He explains why Obama’s 'Gay Awakening,' shouldn't be a surprise since his life as a biracial man has deep ties to the gay experience.

jerryportwood

The writer, thinker, bold provocateur remains our most public intellectual in many respects (he's at No. 28 on Out's Power List). And now the essay you've been waiting for since Obama's support of marriage equality is finally here: The Daily Beast has published an essay by Andrew Sullivan, which is also the cover of Newsweek, headlined, "The First Gay President." The cover depicts Obama with a rainbow-colored halo, which means we're back in 2008 territory with everyone scrambling to get a suitable Obama-deific cover? (We can only assume editrix Tina Brown pushed for that Clintonian reference, which harkens to Toni Morrison's 1998 proclamation, when Bill was considered our "first black president.")

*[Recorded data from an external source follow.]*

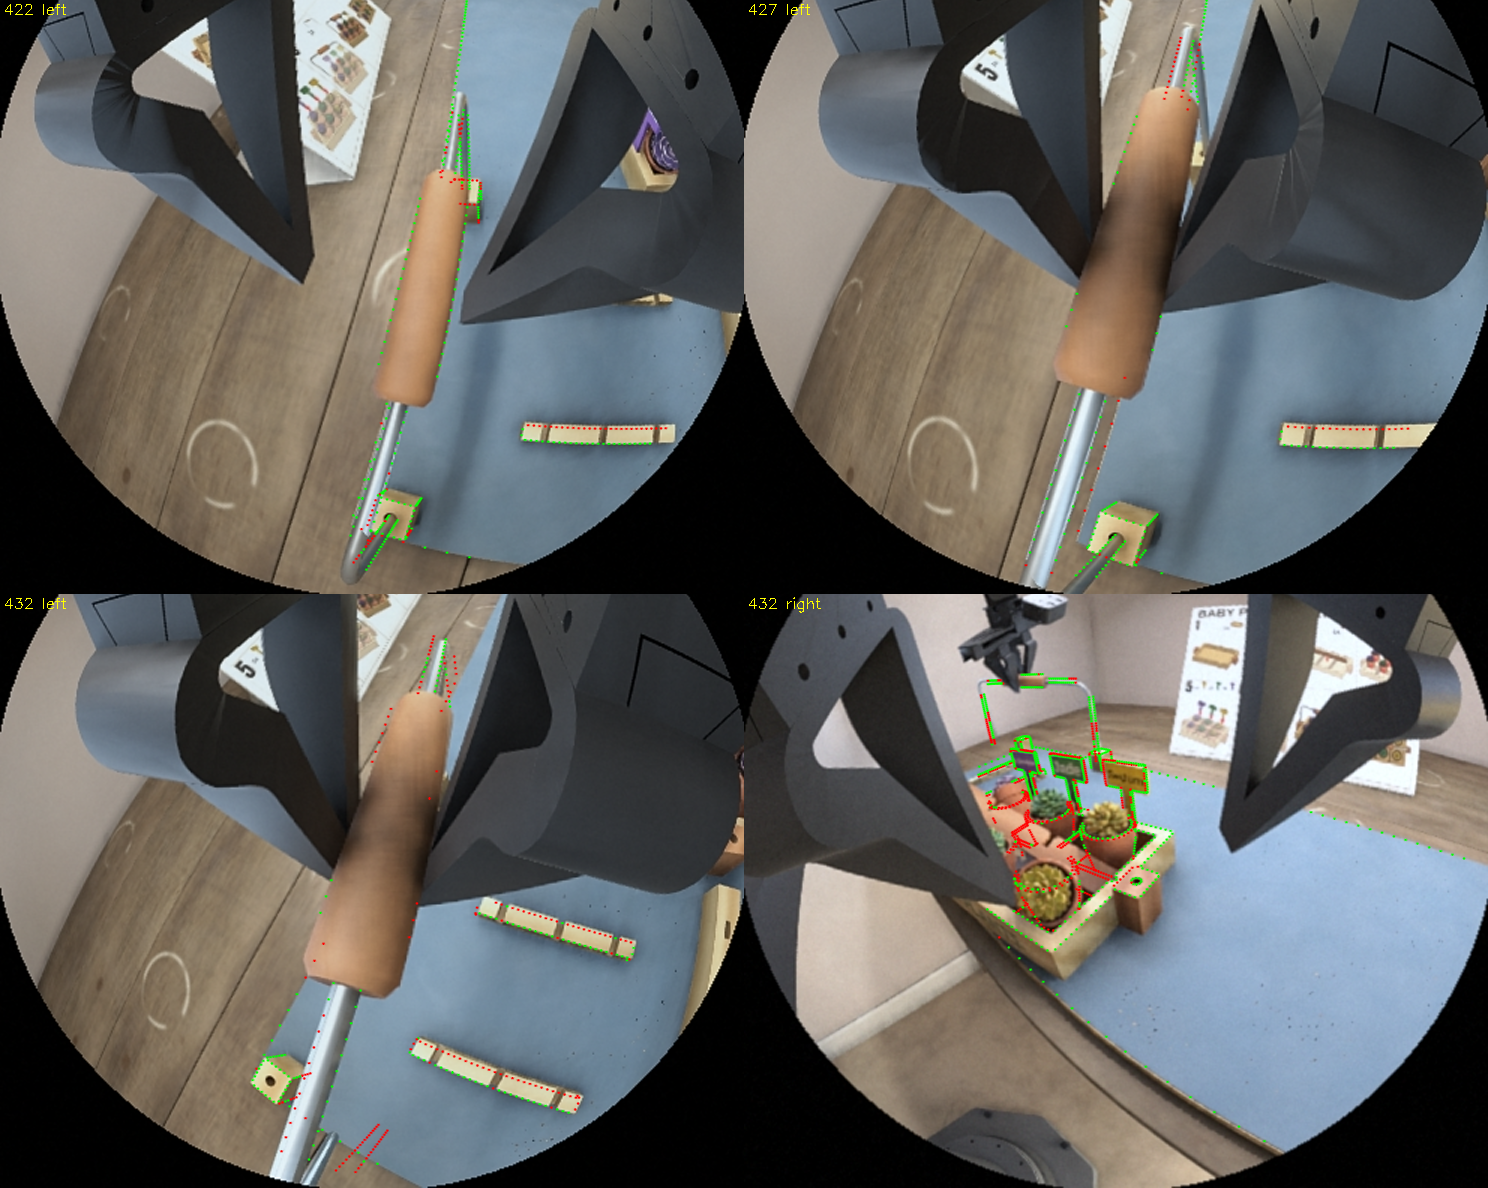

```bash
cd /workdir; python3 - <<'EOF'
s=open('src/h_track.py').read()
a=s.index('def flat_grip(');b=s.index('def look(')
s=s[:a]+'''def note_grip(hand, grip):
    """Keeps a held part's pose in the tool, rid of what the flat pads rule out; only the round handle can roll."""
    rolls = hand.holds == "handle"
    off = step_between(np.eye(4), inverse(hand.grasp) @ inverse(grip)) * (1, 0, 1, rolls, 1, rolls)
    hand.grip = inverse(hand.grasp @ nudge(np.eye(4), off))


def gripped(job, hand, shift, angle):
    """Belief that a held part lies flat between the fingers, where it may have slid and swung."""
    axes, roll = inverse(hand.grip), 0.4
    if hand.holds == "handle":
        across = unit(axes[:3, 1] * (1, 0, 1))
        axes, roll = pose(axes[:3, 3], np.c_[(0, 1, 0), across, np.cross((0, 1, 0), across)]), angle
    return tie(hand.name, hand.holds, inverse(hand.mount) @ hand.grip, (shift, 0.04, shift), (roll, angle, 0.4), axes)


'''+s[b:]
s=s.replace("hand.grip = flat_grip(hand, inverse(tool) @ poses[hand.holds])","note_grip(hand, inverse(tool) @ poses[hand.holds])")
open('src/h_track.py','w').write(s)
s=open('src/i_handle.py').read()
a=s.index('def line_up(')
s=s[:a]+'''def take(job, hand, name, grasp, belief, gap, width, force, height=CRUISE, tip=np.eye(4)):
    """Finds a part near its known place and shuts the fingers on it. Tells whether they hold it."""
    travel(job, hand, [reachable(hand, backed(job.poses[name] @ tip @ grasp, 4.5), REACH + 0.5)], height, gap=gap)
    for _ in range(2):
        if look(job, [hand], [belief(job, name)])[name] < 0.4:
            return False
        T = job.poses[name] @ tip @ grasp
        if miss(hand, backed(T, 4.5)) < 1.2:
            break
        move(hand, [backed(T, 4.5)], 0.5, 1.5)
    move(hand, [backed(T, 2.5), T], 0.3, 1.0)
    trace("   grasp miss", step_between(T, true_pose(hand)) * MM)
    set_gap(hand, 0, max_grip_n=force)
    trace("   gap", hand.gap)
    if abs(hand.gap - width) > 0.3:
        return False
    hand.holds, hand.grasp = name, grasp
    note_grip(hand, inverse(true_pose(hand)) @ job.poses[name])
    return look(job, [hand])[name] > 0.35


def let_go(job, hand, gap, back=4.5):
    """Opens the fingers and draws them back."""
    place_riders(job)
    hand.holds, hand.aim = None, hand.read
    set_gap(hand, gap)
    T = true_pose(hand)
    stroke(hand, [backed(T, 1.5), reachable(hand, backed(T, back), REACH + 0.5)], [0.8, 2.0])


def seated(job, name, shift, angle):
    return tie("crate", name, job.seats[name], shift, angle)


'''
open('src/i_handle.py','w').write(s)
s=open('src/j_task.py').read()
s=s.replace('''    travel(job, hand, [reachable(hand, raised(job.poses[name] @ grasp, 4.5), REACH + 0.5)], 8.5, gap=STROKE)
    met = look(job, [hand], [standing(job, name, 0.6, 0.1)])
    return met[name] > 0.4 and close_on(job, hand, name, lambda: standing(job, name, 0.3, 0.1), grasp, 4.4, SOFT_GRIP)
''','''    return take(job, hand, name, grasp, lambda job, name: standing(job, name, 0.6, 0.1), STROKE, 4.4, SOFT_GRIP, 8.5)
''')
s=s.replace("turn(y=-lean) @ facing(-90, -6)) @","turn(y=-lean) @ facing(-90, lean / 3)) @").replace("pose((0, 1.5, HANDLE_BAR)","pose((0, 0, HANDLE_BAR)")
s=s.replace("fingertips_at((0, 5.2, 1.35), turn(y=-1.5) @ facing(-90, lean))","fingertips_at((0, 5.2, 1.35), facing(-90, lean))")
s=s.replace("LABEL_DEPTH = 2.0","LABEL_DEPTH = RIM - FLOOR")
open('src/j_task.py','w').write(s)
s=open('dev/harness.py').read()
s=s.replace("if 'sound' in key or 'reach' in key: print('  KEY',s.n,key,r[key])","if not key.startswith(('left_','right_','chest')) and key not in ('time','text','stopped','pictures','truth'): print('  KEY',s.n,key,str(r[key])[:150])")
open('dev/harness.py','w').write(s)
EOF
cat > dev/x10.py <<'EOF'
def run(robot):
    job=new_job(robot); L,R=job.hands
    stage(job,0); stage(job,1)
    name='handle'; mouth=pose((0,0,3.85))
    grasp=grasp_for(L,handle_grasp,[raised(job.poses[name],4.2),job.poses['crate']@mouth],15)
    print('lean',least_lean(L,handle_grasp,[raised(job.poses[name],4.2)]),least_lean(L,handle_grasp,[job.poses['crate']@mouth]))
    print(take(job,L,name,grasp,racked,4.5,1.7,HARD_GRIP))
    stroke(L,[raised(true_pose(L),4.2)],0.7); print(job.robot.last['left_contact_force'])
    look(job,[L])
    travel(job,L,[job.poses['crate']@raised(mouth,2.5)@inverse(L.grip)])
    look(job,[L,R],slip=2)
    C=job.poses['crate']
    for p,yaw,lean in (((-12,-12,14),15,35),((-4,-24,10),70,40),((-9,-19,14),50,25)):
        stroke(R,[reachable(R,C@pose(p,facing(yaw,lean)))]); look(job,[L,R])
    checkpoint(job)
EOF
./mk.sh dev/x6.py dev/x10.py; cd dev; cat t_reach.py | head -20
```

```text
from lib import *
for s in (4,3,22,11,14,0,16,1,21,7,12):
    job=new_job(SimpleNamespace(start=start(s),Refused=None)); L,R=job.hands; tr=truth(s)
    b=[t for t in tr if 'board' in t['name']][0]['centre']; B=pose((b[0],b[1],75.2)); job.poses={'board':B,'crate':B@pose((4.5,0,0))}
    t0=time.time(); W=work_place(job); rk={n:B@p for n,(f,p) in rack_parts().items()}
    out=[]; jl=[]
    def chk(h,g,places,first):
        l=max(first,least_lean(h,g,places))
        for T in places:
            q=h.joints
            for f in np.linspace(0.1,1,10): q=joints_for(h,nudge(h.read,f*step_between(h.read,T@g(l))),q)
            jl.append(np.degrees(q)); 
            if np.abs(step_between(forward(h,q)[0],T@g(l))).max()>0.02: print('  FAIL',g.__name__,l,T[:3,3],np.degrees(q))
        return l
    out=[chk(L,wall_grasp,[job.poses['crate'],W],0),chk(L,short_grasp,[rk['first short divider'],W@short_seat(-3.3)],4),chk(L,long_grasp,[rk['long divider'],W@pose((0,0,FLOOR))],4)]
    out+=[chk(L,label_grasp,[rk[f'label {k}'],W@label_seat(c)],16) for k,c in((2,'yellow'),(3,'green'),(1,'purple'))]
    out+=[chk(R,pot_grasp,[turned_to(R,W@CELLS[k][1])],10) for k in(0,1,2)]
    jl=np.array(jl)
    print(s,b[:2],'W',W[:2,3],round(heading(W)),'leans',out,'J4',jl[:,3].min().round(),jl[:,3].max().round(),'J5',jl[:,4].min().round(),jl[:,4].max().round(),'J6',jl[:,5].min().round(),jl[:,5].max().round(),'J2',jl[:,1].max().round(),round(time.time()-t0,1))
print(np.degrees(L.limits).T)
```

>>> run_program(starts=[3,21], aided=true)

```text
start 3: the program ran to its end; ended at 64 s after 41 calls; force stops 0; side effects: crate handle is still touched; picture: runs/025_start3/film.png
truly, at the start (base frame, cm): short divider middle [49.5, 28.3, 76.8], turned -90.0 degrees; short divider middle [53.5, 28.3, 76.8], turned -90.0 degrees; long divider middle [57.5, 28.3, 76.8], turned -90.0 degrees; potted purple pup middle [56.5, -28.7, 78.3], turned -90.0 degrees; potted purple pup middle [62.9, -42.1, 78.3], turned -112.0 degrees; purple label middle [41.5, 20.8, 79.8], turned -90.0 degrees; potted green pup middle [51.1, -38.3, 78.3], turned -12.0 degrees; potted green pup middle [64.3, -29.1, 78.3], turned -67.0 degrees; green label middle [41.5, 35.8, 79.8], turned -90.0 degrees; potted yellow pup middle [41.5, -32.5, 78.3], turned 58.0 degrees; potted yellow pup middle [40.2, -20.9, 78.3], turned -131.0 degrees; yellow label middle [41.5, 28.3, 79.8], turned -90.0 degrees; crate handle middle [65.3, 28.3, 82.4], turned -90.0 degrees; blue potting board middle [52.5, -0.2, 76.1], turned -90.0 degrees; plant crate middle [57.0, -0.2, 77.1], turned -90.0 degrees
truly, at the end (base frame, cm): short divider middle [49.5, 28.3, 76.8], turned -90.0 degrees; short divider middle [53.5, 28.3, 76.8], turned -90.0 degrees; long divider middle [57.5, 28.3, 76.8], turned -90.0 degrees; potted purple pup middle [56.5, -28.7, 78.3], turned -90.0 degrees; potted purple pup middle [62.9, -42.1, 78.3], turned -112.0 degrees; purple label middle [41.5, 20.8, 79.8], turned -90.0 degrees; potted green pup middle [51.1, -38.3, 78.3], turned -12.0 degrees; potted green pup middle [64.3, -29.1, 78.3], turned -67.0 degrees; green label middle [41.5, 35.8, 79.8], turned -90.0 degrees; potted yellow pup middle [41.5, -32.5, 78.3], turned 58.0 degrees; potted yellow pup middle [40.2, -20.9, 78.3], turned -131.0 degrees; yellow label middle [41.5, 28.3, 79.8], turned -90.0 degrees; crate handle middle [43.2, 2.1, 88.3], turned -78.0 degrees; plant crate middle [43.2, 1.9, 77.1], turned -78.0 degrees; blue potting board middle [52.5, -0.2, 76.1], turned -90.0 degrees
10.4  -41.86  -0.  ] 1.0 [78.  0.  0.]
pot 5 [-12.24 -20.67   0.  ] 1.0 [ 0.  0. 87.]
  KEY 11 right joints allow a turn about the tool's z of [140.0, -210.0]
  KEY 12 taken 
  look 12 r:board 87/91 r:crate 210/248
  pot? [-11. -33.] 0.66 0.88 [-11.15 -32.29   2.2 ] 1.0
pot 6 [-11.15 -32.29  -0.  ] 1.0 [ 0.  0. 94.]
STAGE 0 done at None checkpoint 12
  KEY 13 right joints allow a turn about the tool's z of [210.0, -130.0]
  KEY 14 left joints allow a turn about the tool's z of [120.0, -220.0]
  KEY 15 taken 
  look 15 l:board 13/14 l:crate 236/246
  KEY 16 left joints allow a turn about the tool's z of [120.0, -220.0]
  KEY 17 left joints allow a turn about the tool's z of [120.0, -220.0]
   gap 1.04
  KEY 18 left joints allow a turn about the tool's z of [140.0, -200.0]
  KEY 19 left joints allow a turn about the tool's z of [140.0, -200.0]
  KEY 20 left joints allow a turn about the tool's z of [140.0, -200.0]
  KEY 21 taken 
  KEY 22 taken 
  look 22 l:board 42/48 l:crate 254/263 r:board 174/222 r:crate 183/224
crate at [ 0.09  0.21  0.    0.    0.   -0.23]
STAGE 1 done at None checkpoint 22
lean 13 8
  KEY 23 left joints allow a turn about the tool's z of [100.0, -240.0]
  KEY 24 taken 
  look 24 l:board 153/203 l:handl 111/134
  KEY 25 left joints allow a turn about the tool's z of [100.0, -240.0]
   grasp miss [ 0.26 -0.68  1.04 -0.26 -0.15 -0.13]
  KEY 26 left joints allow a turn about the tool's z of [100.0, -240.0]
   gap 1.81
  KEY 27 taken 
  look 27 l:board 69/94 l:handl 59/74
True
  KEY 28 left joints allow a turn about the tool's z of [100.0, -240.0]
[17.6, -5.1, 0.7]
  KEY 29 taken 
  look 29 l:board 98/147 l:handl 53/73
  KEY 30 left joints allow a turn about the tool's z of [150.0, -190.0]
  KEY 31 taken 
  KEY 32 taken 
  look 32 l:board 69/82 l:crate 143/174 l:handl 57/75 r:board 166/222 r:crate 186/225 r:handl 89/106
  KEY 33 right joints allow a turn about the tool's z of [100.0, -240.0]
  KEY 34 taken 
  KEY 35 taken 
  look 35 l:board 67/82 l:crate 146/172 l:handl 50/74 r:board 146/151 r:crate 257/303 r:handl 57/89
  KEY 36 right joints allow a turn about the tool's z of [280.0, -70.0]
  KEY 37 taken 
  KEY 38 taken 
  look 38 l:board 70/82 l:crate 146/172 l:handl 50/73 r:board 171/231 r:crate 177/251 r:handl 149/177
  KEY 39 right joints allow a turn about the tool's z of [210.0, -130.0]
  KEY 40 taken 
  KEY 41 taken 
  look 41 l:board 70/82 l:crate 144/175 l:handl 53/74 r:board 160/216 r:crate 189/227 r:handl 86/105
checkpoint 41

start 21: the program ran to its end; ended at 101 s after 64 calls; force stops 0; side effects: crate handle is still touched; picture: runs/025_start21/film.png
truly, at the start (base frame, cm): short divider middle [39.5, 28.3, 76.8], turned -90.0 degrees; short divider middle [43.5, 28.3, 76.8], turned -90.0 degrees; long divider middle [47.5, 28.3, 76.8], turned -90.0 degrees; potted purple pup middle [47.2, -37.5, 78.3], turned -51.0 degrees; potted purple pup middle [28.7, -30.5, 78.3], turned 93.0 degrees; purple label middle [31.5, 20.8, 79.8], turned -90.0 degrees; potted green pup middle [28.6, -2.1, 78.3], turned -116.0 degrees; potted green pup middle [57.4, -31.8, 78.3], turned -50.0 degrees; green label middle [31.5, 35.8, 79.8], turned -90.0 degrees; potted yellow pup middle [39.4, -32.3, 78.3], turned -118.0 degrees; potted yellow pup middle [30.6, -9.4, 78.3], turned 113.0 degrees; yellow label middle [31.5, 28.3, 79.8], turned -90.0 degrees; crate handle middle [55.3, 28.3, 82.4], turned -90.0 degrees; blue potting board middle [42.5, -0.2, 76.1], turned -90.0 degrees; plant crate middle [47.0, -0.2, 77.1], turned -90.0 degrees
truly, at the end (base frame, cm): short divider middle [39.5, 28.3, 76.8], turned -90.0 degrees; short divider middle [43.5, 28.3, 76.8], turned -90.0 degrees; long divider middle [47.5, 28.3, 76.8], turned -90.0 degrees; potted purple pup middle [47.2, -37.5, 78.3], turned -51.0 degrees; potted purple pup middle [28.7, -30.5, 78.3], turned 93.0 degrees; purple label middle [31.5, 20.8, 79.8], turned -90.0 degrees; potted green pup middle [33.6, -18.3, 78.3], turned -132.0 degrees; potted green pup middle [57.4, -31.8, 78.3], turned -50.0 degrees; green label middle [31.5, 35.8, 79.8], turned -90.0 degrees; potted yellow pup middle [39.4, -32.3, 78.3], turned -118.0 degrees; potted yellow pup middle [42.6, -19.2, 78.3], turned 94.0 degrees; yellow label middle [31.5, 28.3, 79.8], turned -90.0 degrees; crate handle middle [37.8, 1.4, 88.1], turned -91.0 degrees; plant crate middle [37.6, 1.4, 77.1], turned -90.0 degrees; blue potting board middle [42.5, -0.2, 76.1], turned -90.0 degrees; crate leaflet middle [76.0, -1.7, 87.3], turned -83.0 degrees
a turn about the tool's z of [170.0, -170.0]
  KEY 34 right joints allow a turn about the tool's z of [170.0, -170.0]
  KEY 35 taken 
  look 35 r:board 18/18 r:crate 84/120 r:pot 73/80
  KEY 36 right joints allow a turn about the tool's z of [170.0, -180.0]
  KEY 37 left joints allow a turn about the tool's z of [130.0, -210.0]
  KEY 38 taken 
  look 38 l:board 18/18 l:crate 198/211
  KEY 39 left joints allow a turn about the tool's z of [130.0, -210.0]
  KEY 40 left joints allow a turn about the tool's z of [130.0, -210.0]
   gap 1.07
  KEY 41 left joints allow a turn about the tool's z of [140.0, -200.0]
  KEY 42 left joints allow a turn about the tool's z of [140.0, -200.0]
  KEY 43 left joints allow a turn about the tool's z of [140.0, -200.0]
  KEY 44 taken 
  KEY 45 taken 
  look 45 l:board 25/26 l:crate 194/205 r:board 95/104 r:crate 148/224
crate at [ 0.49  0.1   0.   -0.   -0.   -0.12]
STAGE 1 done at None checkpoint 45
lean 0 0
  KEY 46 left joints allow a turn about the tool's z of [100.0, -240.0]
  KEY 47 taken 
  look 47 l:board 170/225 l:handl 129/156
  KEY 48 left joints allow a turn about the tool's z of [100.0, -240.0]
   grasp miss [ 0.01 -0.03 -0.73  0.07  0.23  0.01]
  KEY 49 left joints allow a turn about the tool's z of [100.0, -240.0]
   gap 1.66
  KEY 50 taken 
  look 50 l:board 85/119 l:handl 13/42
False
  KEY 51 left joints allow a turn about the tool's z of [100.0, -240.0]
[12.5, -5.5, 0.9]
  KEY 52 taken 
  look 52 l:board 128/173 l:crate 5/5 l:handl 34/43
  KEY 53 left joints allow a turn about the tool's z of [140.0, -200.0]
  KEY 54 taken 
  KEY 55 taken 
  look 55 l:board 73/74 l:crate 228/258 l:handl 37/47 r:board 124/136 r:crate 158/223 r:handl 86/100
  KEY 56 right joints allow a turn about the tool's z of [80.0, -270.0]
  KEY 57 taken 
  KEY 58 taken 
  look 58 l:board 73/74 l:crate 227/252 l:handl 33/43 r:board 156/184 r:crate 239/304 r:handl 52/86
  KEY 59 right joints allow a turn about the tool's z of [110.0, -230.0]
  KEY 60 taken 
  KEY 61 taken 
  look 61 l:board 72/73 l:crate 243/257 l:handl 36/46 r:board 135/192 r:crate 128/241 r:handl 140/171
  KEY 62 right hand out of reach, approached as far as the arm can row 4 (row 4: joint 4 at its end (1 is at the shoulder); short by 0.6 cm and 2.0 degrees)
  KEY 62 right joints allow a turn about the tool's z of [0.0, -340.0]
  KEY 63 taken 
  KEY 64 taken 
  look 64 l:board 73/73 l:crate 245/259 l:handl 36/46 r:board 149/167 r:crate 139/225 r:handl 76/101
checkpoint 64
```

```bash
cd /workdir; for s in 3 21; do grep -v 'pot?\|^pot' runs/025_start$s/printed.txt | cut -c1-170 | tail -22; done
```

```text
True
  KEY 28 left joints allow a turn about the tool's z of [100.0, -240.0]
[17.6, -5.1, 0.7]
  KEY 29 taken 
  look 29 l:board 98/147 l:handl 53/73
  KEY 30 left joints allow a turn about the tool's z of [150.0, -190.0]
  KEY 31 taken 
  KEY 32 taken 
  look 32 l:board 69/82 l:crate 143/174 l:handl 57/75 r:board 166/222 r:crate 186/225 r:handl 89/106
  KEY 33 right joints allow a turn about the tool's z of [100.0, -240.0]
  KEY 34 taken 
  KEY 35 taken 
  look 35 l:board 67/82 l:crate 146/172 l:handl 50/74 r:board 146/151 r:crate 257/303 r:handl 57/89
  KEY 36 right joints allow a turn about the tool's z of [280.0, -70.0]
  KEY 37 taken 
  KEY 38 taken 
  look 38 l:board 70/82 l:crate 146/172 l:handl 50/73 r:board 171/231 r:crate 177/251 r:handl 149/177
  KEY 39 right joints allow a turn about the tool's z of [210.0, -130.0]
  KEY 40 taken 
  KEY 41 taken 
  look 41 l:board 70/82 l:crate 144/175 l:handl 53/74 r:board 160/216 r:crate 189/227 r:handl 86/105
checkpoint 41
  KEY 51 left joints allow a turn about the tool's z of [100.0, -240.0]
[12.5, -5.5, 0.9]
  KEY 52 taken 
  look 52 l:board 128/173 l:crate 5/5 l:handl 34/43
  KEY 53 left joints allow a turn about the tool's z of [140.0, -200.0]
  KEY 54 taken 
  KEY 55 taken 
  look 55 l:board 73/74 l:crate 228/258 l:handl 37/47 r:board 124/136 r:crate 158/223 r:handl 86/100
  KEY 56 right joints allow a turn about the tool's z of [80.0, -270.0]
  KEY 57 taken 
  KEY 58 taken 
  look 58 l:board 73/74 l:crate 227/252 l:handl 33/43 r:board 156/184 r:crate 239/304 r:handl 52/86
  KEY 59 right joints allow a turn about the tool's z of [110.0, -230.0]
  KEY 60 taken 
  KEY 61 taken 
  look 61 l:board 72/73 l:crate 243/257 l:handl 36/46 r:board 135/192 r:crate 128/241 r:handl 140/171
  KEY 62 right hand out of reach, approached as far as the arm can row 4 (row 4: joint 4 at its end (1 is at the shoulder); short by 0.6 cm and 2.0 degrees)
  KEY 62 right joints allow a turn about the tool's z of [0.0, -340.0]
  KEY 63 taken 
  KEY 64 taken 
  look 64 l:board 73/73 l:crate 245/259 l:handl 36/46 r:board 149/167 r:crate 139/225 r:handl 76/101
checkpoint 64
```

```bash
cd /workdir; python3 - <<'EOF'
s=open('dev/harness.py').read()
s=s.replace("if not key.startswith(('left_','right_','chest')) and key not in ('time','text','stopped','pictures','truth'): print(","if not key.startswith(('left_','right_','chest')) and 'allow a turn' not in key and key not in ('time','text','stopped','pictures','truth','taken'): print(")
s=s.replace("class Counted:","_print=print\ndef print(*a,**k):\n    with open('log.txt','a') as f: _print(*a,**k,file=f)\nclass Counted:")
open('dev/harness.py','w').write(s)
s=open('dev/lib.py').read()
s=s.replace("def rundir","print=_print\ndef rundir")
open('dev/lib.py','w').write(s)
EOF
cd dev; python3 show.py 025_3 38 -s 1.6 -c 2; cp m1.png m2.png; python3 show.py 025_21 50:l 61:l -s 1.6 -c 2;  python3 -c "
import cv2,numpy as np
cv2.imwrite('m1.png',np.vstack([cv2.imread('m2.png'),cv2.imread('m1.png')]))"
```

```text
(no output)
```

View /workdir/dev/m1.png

In the story, Sullivan explains how Obama had been planning for some time to tell the American public of his support for same-sex marriage, but he had to rush things when Biden spoke first. The most eloquent and moving passage comes near the end, and I've quoted it at length below. And it reverberates with something I myself have grappled with: the feeling of being an immigrant in one's own culture and community. It's that immigrant experience that I often try to capture in my own work at Out, and it's something that we do share with our president. It took someone like Sullivan to get it down in a few paragraphs that will be remembered for their profundity when we look back on this year and this extraordinary change in the leadership of the United States.

As Sullivan writes:

"The core gay experience throughout history has been displacement, a sense of belonging and yet not belonging. Gays are born mostly into heterosexual families and discover as they grow up that, for some reason, they will never be able to have a marriage like their parents' or their siblings'. They know this before they can tell anyone else, even their parents. This sense of subtle alienation--of loving your own family while feeling excluded from it--is something all gay children learn. They sense something inchoate, a separateness from their peers, a subtle estrangement from their families, the first sharp pangs of shame. And then, at some point, they find out what it all means. In the past, they often would retreat and withdraw, holding a secret they couldn't even share with their parents--living as an insider outsider.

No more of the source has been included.